Principaux renseignements
- Le Premier ministre slovaque Robert Fico propose des réformes électorales controversées à l’approche des prochaines élections, suscitant des inquiétudes quant à leur équité.
- Les critiques soutiennent que la suppression du vote par correspondance priverait de leurs droits les Slovaques vivant à l’étranger, qui ont tendance à soutenir les partis d’opposition.
- Les changements proposés font écho aux évolutions observées en Hongrie sous Viktor Orbán, suscitant des craintes d’un recul démocratique en Slovaquie.

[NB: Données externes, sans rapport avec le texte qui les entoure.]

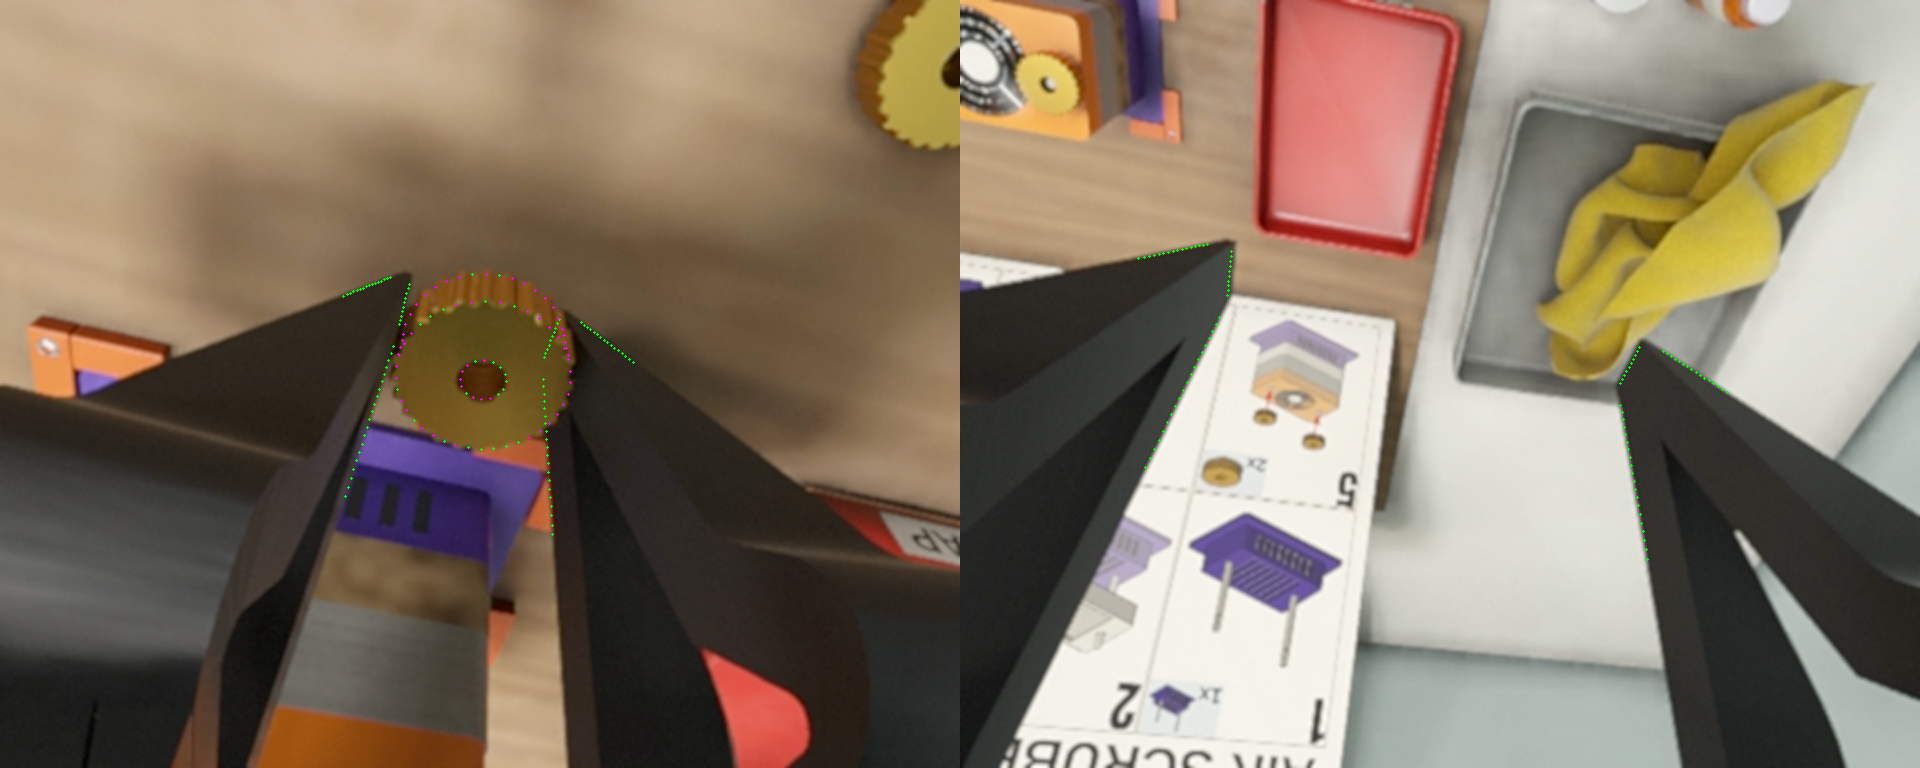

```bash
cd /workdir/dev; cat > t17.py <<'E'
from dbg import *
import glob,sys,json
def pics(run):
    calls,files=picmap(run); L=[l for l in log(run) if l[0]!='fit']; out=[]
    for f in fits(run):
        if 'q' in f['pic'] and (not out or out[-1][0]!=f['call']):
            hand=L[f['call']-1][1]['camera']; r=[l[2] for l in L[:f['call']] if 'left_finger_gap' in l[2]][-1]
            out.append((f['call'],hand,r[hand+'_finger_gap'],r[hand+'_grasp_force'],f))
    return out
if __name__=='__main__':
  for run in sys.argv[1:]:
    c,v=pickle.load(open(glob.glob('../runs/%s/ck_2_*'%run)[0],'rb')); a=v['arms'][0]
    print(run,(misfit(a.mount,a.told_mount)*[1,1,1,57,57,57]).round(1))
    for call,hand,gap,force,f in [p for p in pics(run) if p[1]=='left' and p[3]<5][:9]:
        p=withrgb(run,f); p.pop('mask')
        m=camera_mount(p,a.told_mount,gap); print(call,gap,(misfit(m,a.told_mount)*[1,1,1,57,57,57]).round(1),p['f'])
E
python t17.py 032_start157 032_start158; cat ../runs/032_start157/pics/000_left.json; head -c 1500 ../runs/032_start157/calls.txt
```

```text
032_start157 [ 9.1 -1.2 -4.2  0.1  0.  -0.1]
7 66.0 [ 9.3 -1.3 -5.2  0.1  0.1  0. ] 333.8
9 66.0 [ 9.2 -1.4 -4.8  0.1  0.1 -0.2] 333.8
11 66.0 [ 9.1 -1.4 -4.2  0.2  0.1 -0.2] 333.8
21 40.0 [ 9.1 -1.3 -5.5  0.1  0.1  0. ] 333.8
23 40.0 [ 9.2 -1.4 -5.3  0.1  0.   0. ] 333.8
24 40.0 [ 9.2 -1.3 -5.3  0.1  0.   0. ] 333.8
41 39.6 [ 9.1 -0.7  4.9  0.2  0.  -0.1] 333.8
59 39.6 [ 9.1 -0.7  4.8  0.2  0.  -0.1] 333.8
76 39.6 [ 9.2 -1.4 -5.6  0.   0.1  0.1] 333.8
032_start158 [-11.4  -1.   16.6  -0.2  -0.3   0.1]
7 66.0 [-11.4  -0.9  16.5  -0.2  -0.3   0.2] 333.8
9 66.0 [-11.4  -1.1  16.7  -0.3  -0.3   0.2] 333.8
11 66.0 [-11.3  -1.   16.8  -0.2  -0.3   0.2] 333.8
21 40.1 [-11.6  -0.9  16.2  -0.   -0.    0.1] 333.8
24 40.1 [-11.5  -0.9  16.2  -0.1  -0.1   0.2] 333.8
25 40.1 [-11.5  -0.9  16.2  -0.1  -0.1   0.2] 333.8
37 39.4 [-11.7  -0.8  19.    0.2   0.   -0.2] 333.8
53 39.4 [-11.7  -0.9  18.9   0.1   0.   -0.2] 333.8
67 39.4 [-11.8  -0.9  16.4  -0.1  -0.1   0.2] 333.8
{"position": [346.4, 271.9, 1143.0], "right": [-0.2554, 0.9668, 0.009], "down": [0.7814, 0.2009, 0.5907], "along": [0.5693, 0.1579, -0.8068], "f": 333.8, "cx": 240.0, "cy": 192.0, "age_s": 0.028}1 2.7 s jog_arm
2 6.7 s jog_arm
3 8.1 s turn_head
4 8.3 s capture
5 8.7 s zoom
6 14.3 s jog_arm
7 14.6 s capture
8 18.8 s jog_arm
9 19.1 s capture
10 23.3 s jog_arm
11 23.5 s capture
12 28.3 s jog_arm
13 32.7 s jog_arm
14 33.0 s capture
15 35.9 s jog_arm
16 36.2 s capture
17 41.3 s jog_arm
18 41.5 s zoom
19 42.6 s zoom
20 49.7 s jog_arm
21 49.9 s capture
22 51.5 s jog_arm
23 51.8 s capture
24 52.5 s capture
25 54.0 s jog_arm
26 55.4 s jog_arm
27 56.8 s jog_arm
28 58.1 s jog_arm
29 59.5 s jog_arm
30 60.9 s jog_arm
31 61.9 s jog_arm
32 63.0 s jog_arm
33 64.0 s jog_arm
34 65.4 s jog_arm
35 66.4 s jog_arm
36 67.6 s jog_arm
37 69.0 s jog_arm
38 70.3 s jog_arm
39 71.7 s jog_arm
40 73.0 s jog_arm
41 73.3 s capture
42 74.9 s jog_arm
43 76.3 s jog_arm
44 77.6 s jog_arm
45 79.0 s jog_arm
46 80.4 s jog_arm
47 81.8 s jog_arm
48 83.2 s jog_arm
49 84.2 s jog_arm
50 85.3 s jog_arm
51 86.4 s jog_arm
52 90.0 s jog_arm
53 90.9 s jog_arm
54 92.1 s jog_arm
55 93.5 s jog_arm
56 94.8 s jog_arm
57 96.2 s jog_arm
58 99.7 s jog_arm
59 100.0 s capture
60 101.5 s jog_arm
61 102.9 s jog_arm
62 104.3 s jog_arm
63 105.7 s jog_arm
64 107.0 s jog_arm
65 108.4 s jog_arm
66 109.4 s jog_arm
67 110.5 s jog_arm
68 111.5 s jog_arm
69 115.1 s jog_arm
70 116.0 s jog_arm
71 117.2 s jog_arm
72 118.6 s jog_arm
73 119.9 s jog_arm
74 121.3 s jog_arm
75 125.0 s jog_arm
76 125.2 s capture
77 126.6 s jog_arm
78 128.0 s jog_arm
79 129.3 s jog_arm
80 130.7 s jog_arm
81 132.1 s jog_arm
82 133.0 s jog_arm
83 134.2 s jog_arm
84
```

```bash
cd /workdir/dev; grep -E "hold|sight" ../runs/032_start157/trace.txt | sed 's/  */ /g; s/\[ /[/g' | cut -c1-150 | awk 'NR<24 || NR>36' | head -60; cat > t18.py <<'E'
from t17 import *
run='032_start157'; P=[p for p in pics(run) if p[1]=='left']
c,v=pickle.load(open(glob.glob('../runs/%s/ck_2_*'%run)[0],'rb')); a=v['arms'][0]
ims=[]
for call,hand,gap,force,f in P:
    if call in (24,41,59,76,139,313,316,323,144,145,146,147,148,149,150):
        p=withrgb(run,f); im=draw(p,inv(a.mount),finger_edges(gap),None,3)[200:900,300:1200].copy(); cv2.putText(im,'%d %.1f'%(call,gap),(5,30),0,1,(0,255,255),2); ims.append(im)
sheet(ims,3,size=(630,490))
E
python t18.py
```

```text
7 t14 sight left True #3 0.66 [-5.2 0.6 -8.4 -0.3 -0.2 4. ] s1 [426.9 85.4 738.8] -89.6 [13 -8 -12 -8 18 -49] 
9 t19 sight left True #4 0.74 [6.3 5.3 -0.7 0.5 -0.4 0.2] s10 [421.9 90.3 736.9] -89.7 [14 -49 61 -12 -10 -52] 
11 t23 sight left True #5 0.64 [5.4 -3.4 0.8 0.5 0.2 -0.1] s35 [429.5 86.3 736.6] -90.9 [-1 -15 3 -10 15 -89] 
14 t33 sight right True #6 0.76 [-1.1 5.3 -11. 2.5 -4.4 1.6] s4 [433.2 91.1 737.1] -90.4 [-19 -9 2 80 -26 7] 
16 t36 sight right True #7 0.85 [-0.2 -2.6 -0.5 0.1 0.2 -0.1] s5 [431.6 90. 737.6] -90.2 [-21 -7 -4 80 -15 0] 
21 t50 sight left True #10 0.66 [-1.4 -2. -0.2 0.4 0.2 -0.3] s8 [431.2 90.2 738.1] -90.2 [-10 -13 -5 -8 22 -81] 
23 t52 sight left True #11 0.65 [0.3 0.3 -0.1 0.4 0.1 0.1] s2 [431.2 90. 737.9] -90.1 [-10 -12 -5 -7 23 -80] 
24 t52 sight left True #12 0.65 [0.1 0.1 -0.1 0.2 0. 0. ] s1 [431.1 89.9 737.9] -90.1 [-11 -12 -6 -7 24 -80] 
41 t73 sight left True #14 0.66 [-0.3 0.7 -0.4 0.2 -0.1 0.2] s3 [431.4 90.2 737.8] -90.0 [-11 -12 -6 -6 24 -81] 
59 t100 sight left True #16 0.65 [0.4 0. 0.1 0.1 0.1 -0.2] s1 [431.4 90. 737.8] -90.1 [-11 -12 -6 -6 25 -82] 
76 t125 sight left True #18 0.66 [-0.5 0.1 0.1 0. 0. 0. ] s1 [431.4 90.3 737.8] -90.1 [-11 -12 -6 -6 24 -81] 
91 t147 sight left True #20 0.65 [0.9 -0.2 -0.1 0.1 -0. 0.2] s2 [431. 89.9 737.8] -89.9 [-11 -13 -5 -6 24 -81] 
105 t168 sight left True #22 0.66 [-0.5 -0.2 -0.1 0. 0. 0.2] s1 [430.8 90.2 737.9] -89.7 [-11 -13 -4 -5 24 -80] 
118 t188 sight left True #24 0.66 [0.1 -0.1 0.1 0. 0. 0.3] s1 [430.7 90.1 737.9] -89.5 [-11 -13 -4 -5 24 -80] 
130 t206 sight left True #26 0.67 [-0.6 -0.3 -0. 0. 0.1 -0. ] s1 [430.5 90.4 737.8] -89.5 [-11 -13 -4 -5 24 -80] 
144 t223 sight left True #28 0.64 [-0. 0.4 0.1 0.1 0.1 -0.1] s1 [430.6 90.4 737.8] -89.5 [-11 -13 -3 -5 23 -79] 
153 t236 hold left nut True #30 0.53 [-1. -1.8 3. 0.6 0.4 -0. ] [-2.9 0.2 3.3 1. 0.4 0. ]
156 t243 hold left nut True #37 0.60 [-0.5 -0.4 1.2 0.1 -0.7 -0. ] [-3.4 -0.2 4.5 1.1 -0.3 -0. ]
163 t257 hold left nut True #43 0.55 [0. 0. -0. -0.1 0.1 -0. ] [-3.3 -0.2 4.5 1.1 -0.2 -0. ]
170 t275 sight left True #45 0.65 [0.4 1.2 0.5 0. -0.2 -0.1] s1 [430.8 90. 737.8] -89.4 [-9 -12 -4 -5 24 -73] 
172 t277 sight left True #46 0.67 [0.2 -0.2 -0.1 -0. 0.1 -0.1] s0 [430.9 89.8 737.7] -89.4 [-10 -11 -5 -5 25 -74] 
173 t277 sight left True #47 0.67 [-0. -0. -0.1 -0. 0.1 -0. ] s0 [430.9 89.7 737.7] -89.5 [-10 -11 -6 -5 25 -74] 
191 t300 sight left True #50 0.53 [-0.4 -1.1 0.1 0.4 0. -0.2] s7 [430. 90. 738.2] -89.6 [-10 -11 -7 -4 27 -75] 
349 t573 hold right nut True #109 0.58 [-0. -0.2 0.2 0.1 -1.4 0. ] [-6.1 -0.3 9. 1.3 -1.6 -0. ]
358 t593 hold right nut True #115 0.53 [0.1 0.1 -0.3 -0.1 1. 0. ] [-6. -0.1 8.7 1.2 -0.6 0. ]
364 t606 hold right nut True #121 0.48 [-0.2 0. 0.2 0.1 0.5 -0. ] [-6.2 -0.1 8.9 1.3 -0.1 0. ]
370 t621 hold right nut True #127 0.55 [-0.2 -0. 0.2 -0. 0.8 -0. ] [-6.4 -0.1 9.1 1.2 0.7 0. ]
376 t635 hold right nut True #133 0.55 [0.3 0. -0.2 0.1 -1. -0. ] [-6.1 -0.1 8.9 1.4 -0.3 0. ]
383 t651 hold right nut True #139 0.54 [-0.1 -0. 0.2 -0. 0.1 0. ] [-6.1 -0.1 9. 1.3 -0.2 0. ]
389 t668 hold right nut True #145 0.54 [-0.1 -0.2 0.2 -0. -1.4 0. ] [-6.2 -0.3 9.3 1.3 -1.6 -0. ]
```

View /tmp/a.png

Le Premier ministre slovaque Robert Fico fait pression en faveur de réformes électorales controversées à l’approche des prochaines élections. Ces changements suscitent des inquiétudes quant à l’équité du système électoral du pays.
Pression politique
Le gouvernement de Fico subit des pressions liées à divers facteurs, notamment la hausse du coût de la vie, la stagnation économique et les attentes non satisfaites des électeurs. La récente défaite de Viktor Orbán, un proche allié de Fico, en Hongrie a encore attisé les craintes qu’un revirement politique similaire puisse se produire en Slovaquie. Le chef de l’opposition, Michal Šimečka, estime que Fico sera le prochain dirigeant à être évincé après la défaite électorale d’Orbán.
Les réformes proposées comprennent la suppression du vote par correspondance et l’allongement du mandat des collectivités locales. Ces changements ont déclenché des manifestations et une pétition signée par plus de 93 000 personnes. Les détracteurs affirment que la suppression du vote par correspondance priverait injustement de leur droit de vote les Slovaques vivant à l’étranger, qui ont massivement soutenu les partis d’opposition pro-européens lors des dernières élections.
Préoccupations concernant l’opposition
D’autres propositions visent à augmenter la caution électorale pour les partis et à relever éventuellement le seuil électoral. Ces mesures pourraient rendre plus difficile la participation aux élections pour les petits partis d’opposition. Une proposition visant à instaurer un « état d’urgence » soulève également des inquiétudes quant à un recul de la démocratie, à l’image de ce qui s’est passé en Hongrie où les pouvoirs d’urgence ont été utilisés pour consolider le long règne de Viktor Orbán.
En raison du caractère sensible de ces changements proposés, le président slovaque Peter Pellegrini a appelé au dialogue entre les partis de la coalition et ceux de l’opposition. Certaines de ces réformes nécessiteraient des amendements constitutionnels et ont peu de chances d’être adoptées sans le soutien de l’opposition.
Manifestations
Des milliers de Slovaques ont manifesté contre la suppression du vote par correspondance pour les citoyens vivant à l’étranger. Ils considèrent cette mesure comme une tentative de supprimer des votes qui favorisent traditionnellement les candidats pro-occidentaux. Les dirigeants de l’opposition affirment que les actions de Fico témoignent d’une crainte de perdre le pouvoir et d’un mépris des principes démocratiques.